Day 20, Tuesday, May 30. Carrion de Los Condes to Ledigos (15 miles)

“Carry on my wayward son. There’ll be peace when you are gone.” For some reason that song pops into my head every time I say this town’s name. This has been one of the more pleasant places we’ve stayed–great food and fantastic albergue. We stayed in a convent–“get thee to a nunnery”. I haven’t been in a convent since high school; the torture chambers at my high school were in the basement there.

Danger Will Robinson–there are nuns about!

The I’m feeling much better today. Still not a solid player at all aspects of my game (if you can follow my Imodium pun) but feeling good. We’ve decided that we’ve got to eat clean after all. Pam made me get a tortilla for breakfast (ham and egg casserole). If I didn’t look at it, I could control my gag reflex. I’ve become a chicken abortion consumer.

A gratuitous naked bird picture

Carrion “my wayward son” was a charming little town with lots of options for eating and shopping. It has a quaint old down town (narrow streets with continuous facade on both sides) and not laid out on a grid. Walking out of town, we passed several old churches and monasteries. Carrion played an important role in the past as a pilgrim center in the Middle Ages as well as receiving the wrath of “El Cid” after the leading family mistreated his daughters.
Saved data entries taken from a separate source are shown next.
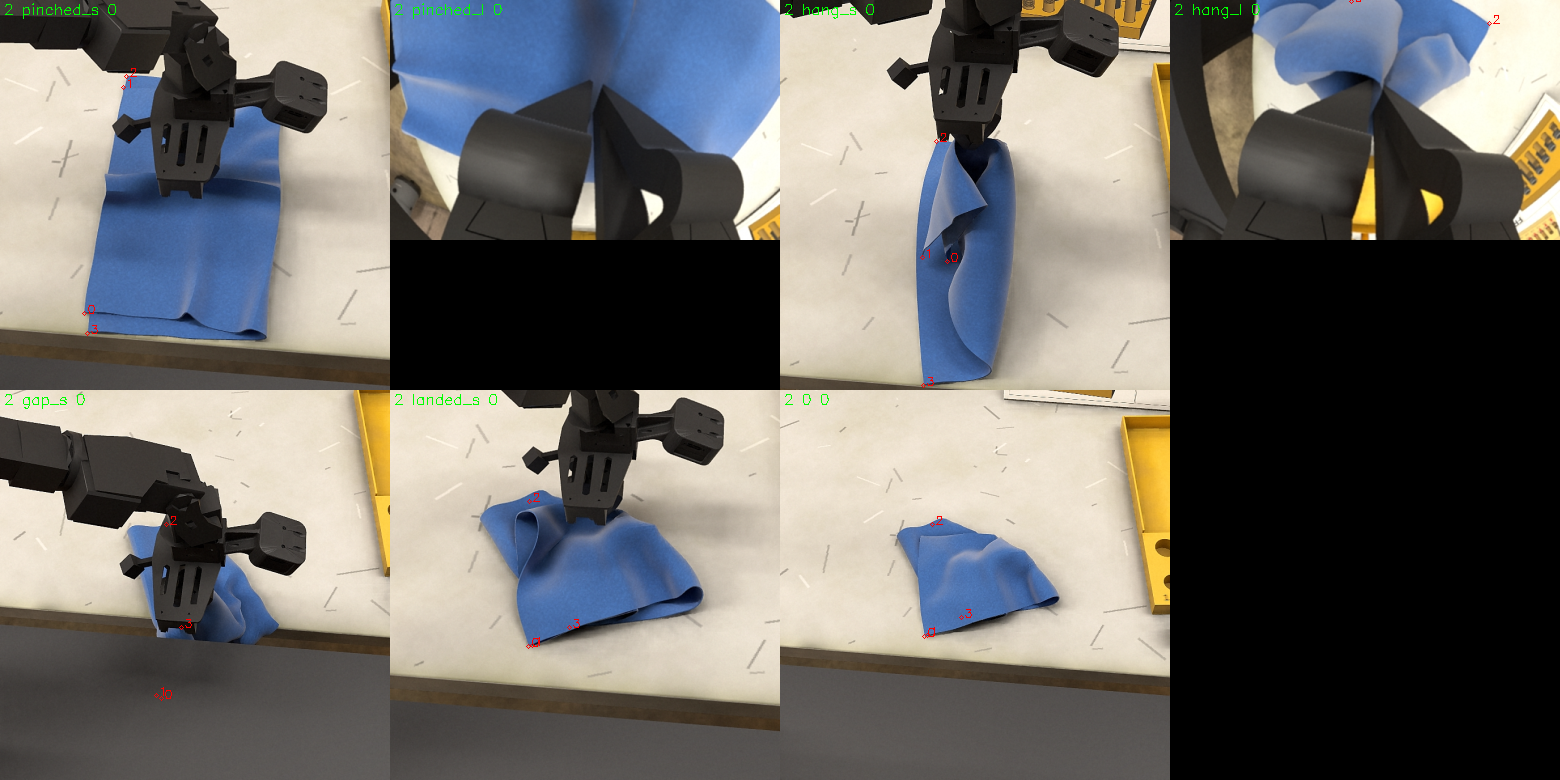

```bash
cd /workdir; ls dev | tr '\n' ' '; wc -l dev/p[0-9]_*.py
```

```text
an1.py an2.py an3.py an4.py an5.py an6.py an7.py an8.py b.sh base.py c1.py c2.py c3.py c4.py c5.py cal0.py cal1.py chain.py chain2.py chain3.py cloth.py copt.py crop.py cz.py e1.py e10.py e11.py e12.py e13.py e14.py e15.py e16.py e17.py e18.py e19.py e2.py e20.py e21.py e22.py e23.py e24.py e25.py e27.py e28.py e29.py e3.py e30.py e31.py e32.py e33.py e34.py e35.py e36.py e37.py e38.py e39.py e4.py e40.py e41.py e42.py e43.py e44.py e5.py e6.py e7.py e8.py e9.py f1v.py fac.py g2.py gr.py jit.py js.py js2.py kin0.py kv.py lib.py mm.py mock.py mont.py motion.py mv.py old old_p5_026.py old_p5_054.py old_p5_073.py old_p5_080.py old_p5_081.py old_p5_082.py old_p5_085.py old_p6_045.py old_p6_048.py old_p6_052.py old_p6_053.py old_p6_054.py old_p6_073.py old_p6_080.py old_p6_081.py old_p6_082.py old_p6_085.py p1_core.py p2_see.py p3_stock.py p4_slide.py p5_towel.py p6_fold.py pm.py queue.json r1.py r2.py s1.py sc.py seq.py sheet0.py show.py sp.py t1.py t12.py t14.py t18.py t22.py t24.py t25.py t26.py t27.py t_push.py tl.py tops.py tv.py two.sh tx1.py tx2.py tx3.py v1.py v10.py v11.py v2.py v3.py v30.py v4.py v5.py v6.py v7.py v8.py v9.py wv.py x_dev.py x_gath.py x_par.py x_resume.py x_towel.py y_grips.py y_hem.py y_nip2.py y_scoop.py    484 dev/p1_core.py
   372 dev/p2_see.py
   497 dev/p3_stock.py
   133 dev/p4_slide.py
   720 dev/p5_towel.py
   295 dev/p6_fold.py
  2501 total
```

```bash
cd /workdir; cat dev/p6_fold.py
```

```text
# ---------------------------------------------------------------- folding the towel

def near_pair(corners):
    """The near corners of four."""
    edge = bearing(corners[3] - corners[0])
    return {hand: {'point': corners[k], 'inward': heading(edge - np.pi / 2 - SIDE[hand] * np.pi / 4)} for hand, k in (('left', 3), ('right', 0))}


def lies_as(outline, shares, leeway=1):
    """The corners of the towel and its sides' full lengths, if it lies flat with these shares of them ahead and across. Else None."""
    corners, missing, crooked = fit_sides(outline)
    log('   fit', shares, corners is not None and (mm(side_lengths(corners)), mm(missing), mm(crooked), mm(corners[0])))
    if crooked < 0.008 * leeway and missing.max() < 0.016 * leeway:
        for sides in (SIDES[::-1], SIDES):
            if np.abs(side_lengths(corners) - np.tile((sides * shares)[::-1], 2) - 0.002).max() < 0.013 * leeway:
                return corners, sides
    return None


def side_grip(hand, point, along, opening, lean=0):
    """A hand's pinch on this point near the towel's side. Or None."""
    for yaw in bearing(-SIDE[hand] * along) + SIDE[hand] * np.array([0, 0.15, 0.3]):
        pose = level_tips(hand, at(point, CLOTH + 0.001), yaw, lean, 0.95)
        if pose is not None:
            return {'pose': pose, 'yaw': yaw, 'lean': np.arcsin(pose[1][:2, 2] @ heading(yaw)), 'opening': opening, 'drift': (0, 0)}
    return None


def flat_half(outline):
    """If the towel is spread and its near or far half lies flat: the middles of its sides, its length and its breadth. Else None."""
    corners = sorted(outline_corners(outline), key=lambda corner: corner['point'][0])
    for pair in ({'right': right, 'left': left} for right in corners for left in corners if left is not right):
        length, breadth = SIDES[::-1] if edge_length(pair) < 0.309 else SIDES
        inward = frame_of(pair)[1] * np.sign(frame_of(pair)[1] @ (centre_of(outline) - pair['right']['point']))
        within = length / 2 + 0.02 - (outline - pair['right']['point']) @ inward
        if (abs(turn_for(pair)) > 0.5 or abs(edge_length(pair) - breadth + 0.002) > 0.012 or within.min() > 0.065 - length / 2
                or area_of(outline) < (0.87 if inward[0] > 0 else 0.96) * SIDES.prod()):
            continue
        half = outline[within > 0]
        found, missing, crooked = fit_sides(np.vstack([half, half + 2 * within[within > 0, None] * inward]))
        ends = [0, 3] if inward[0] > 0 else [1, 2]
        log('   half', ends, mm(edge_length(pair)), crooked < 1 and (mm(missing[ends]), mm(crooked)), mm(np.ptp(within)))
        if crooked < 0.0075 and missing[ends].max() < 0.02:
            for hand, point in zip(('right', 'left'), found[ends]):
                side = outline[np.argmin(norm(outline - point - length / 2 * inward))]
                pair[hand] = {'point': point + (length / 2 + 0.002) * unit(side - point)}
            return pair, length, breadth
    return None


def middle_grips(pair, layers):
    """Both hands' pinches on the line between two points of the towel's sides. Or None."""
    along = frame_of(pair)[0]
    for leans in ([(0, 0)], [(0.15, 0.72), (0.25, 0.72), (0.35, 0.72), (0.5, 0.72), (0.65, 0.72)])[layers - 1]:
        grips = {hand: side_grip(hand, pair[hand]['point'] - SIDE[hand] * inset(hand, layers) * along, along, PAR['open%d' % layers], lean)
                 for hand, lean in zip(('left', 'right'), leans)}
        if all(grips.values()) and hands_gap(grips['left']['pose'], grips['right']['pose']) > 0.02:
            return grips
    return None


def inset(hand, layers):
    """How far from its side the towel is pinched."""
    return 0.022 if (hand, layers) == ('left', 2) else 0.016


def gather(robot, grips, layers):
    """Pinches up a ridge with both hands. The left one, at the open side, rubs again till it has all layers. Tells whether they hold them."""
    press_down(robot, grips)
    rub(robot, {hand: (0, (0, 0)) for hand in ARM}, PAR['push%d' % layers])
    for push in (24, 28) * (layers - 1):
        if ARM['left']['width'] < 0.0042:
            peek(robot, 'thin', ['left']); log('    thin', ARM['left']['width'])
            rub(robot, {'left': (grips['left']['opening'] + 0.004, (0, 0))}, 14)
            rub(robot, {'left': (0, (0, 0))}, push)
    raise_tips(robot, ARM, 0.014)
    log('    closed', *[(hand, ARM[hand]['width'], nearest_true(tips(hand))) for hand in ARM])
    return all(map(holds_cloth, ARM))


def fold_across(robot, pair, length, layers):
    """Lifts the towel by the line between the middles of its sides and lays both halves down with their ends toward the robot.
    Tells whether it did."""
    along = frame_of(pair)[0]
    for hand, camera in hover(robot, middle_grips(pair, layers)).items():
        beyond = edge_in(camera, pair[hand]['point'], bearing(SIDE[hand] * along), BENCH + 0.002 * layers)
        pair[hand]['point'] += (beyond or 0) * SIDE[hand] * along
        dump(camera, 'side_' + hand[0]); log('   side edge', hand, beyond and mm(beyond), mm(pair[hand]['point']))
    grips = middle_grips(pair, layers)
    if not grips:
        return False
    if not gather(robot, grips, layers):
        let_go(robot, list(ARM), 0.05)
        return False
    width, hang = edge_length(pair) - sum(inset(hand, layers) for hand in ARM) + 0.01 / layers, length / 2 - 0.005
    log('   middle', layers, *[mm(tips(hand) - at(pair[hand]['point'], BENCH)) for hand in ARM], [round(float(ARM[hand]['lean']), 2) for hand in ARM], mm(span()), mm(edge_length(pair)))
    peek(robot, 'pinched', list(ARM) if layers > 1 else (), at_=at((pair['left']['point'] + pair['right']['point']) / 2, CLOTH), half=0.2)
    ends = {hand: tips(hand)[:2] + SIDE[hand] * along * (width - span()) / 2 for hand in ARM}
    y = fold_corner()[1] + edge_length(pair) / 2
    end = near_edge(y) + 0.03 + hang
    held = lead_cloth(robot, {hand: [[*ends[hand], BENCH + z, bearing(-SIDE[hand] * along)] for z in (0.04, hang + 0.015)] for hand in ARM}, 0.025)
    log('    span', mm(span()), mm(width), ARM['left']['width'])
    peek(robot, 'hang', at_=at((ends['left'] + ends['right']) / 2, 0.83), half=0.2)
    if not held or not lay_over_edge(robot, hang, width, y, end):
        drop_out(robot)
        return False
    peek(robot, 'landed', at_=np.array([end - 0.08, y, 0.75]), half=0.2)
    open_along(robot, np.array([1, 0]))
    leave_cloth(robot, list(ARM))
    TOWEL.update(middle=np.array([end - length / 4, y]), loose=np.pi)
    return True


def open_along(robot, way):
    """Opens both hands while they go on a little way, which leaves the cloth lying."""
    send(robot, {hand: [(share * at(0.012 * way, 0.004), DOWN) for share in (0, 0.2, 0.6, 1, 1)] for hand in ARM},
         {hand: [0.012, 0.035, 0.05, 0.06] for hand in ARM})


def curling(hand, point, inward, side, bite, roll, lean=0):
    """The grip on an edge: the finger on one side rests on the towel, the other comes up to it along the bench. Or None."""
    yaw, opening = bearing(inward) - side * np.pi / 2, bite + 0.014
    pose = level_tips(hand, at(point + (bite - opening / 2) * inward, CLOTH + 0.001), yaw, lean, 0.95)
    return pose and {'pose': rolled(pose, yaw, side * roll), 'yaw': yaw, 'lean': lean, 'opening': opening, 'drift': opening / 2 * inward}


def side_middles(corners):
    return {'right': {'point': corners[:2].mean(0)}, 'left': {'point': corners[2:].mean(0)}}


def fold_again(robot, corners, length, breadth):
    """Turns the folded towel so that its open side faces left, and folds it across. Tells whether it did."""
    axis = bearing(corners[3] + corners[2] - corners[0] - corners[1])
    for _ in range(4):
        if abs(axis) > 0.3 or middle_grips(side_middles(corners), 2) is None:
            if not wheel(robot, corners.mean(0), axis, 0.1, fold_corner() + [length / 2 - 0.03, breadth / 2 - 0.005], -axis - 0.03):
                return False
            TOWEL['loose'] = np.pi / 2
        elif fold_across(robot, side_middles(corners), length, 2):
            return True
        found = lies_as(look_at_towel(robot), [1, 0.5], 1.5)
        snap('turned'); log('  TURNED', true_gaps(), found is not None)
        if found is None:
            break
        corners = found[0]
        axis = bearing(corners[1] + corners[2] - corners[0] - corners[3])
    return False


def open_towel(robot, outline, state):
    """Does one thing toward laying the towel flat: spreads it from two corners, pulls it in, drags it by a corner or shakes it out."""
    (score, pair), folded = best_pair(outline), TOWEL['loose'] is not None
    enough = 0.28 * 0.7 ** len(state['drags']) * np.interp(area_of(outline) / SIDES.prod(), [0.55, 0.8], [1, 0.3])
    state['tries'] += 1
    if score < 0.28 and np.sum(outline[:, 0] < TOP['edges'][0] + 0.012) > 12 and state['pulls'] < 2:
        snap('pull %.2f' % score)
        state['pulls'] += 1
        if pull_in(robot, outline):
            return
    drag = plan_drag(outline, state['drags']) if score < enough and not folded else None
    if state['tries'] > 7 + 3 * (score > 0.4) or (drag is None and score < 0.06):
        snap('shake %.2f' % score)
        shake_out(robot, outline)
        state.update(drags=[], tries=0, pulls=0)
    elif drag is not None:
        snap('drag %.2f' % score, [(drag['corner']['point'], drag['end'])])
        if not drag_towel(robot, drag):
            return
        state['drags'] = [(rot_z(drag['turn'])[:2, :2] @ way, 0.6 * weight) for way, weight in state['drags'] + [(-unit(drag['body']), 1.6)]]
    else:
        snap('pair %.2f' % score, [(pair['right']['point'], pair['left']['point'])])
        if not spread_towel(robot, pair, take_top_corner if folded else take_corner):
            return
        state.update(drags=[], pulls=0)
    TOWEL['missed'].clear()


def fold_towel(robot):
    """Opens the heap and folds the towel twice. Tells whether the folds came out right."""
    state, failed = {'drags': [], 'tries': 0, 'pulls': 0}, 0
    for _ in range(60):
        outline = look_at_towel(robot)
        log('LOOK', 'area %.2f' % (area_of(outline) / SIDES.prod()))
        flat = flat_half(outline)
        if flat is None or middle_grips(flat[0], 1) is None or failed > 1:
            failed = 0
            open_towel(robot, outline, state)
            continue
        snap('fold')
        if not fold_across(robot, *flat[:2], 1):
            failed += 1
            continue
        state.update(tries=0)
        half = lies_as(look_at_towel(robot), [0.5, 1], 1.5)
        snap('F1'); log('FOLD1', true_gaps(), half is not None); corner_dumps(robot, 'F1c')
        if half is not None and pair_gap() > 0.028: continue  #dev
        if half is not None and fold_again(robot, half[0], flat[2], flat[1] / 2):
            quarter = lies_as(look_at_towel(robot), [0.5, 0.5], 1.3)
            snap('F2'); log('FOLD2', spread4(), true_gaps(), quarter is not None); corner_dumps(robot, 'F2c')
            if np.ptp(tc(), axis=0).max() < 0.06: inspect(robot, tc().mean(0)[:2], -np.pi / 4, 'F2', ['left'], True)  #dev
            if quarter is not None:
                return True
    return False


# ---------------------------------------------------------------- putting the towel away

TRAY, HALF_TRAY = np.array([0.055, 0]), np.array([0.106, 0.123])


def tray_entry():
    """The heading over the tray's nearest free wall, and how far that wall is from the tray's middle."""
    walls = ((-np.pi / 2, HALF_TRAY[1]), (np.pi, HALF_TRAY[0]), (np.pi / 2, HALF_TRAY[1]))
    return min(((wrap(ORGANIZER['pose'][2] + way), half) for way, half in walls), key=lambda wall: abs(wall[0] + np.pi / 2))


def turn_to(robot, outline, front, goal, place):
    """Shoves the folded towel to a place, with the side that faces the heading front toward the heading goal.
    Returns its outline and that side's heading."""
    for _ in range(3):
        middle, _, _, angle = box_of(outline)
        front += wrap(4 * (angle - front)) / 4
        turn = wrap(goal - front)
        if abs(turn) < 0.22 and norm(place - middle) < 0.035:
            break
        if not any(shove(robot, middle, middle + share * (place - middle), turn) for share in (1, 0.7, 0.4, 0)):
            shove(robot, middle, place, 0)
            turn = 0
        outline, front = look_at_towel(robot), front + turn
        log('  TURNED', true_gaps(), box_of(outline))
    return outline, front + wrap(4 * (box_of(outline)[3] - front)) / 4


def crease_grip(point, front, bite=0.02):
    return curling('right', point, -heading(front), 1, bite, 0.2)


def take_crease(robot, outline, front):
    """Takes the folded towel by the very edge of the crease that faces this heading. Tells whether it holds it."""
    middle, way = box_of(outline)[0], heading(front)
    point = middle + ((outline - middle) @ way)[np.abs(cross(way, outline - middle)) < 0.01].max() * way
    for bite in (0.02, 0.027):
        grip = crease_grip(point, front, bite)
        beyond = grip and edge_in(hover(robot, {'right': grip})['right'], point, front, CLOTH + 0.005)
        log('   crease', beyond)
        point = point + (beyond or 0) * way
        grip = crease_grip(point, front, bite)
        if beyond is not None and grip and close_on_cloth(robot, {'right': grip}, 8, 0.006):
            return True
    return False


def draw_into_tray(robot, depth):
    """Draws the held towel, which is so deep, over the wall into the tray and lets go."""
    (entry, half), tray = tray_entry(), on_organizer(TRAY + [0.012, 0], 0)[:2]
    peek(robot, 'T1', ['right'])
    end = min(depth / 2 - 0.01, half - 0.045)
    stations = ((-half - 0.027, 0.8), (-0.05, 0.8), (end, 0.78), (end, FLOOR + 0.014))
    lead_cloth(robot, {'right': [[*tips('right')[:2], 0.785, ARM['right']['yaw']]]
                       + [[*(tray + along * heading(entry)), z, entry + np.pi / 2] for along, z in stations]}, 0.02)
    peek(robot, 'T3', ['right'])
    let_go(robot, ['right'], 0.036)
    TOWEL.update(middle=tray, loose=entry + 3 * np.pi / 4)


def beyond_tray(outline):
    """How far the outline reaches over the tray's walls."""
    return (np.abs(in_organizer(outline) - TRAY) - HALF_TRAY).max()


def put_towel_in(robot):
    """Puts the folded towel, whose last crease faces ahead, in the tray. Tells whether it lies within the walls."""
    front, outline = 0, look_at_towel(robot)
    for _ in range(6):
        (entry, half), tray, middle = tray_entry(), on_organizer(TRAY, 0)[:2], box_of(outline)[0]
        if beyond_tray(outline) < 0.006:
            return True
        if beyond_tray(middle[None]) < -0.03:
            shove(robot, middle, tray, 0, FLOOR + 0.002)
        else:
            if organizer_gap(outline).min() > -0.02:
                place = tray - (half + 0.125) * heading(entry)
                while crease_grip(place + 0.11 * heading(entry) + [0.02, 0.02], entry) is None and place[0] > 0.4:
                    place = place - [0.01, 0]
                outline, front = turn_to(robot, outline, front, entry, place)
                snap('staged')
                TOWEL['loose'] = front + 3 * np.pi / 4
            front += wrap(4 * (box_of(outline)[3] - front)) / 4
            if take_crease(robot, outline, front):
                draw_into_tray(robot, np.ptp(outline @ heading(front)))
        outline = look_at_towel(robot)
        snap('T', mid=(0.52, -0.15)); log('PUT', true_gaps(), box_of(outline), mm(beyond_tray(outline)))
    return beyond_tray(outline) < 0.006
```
One of the monasteries on the edge of town has been converted to a high end hotel (much more than the 5 Euros we paid to stay at Espiritu Santo last night).

Monastery converted into a high end hotel

Now seems like a good time to comment on why we are staying in Albergue instead of camping like we had planned. To put it in its simplest form, it’s just too damn cheap and convenient to stay in an Albergue. The most we have paid so far was 15 Euros and that included breakfast and a nearly private room. If we were camping, we would gladly pay 5 Euros to shower (and the people around us would be willing to pay even more for us to shower) so it just makes sense. We get a shower, pretty comfortable bed, and cheap meals. So far, no bed bugs or lice (and only one case of dysentery–but I’m blaming that on Pam’s hands since she made the sandwich that took me down).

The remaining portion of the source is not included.